Let $\mathbf B_{j_1 j_2 \ldots j_m}$ denote the $m \times m$ matrix consisting of rows $j_1, j_2, \ldots, j_m$ of $\mathbf B$.
Then:
- $\ds \map \det {\mathbf A \mathbf B} = \sum_{1 \mathop \le j_1 \mathop < j_2 \mathop < \cdots \mathop < j_m \mathop \le n} \map \det {\mathbf A_{j_1 j_2 \ldots j_m} } \map \det {\mathbf B_{j_1 j_2 \ldots j_m} }$
where $\det$ denotes the determinant.
Proof
Let $\tuple {k_1, k_2, \ldots, k_m}$ be an ordered $m$-tuple of integers.
Let $\map \epsilon {k_1, k_2, \ldots, k_m}$ denote the sign of $\tuple {k_1, k_2, \ldots, k_m}$.

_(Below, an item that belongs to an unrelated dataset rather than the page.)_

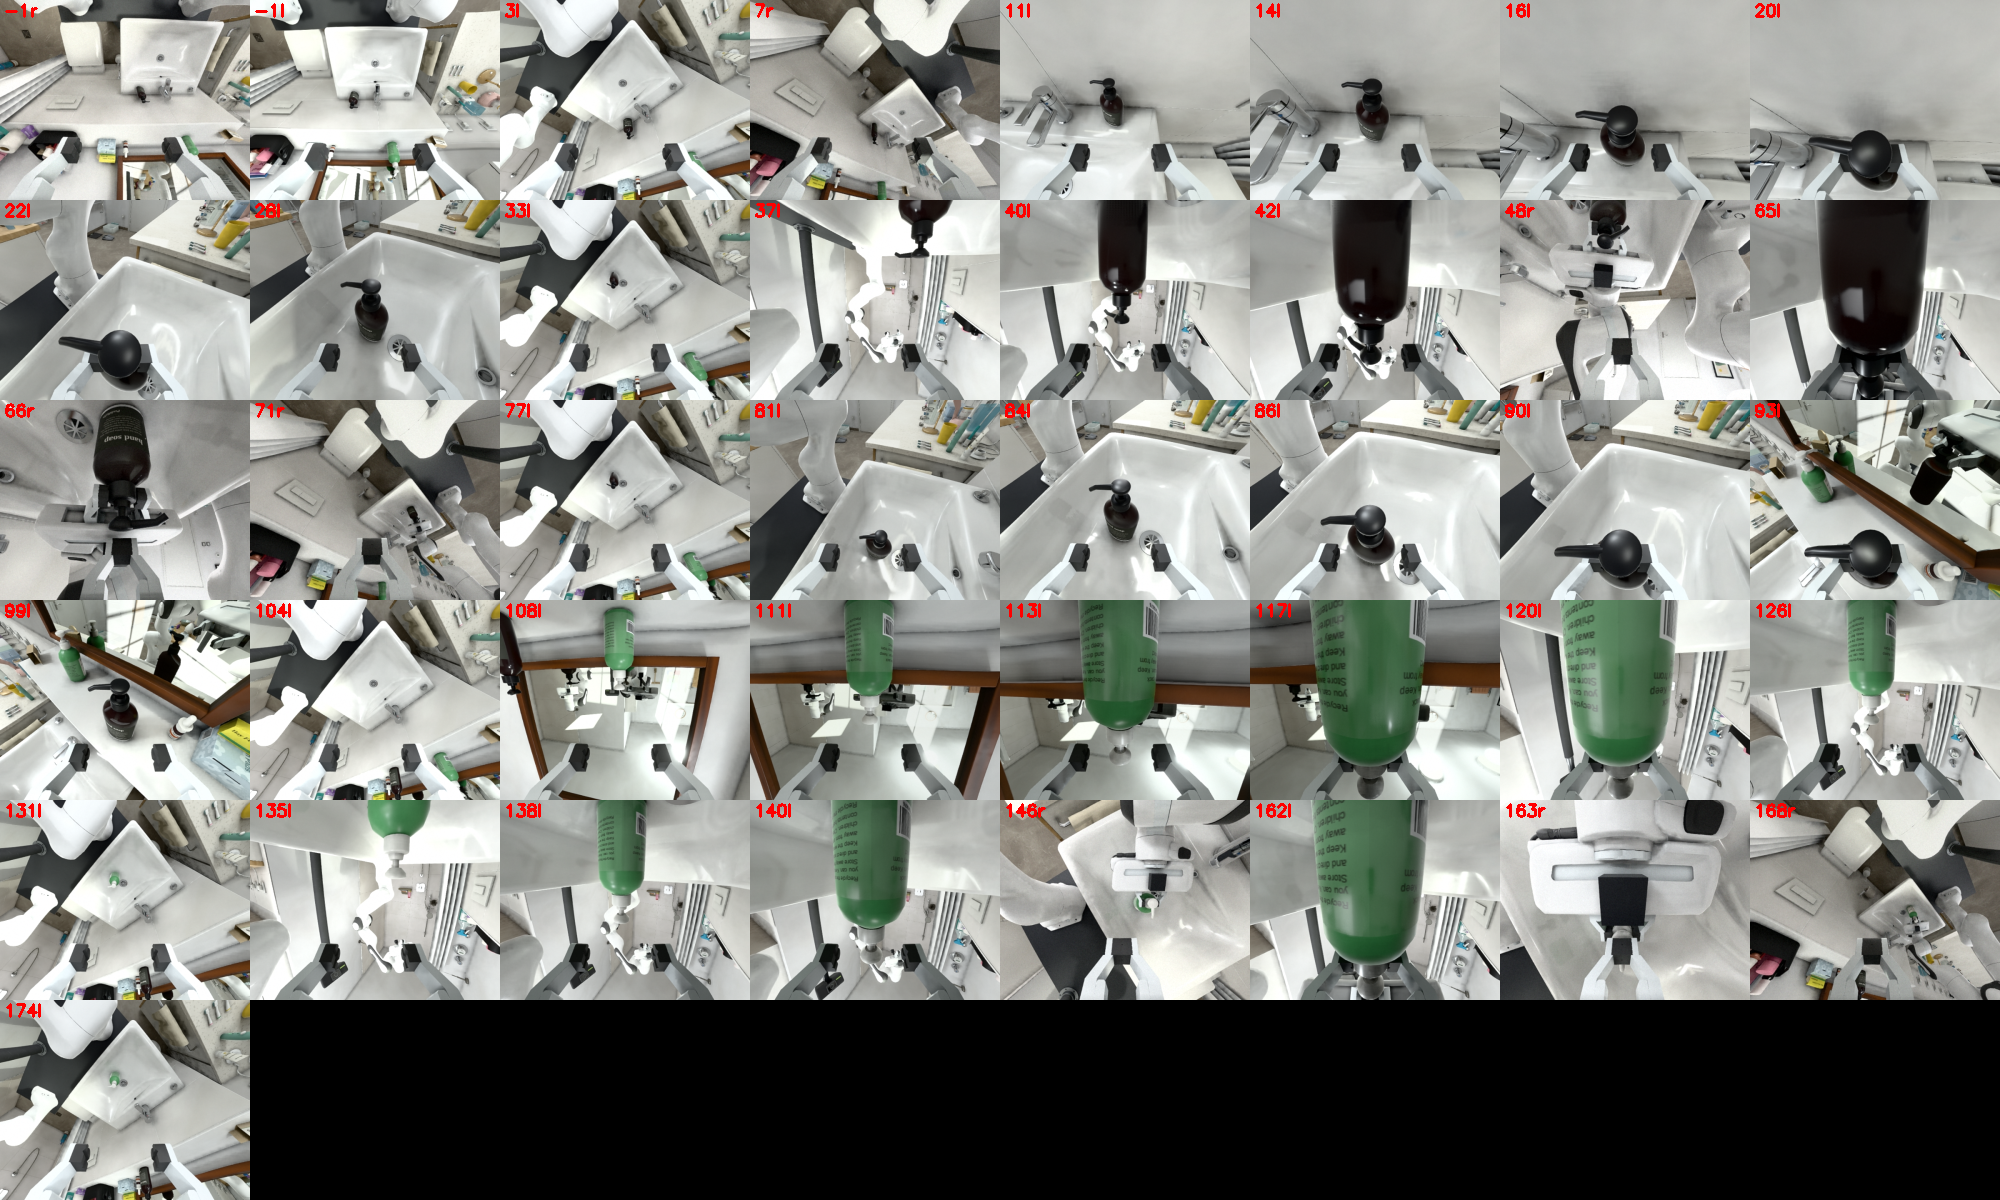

Let $\tuple {l_1, l_2, \ldots, l_m}$ be the same as $\tuple {k_1, k_2, \ldots, k_m}$ except for $k_i$ and $k_j$ having been transposed.
Then from Transposition is of Odd Parity:
- $\map \epsilon {l_1, l_2, \ldots, l_m} = -\map \epsilon {k_1, k_2, \ldots, k_m}$
Let $\tuple {j_1, j_2, \ldots, j_m}$ be the same as $\tuple {k_1, k_2, \ldots, k_m}$ by arranged into non-decreasing order.
That is:
- $j_1 \le j_2 \le \cdots \le j_m$
Then it follows that:
- $\map \det {\mathbf B_{k_1 \cdots k_m} } = \map \epsilon {k_1, k_2, \ldots, k_m} \map \det {\mathbf B_{j_1 \cdots j_m} }$
Hence:
\(\ds \map \det {\mathbf A \mathbf B}\) | \(=\) | \(\ds \sum_{1 \mathop \le l_1, \mathop \ldots \mathop , l_m \mathop \le m} \map \epsilon {l_1, \ldots, l_m} \paren {\sum_{k \mathop = 1}^n a_{1 k} b_{k l_1} } \cdots \paren {\sum_{k \mathop = 1}^n a_{m k} b_{k l_m} }\) | Definition of Determinant of Matrix | |||||||||||
\(\ds \) | \(=\) | \(\ds \sum_{1 \mathop \le k_1, \mathop \ldots \mathop , k_m \mathop \le n} a_{1 k_1} \cdots a_{m k_m} \sum_{1 \mathop \le l_1, \mathop \ldots \mathop , l_m \mathop \le m} \map \epsilon {l_1, \ldots, l_m} b_{k_1 l_1} \cdots b_{k_m l_m}\) | ||||||||||||
\(\ds \) | \(=\) | \(\ds \sum_{1 \mathop \le k_1, \mathop \ldots \mathop , k_m \mathop \le n} a_{1 k_1} \cdots a_{m k_m} \map \det {\mathbf B_{k_1 \cdots k_m} }\) | ||||||||||||
\(\ds \) | \(=\) | \(\ds \sum_{1 \mathop \le k_1, \mathop \ldots \mathop , k_m \mathop \le n} a_{1 k_1} \map \epsilon {k_1, \ldots, k_m} \cdots a_{m k_m} \map \det {\mathbf B_{j_1 \cdots j_m} }\) | ||||||||||||
\(\ds \) | \(=\) | \(\ds \sum_{1 \mathop \le j_1 \mathop \le j_2 \mathop \le \cdots \mathop \le j_m \mathop \le n} \map \det {\mathbf A_{j_1 \cdots j_m} } \map \det {\mathbf B_{j_1 \cdots j_m} }\) |
If two $j$s are equal:
- $\map \det {\mathbf A_{j_1 \cdots j_m} } = 0$
$\blacksquare$
Examples
Cauchy-Binet Formula: $m = n$
Let $\mathbf A = \sqbrk a_n$ and $\mathbf B = \sqbrk b_n$ be a square matrices of order $n$.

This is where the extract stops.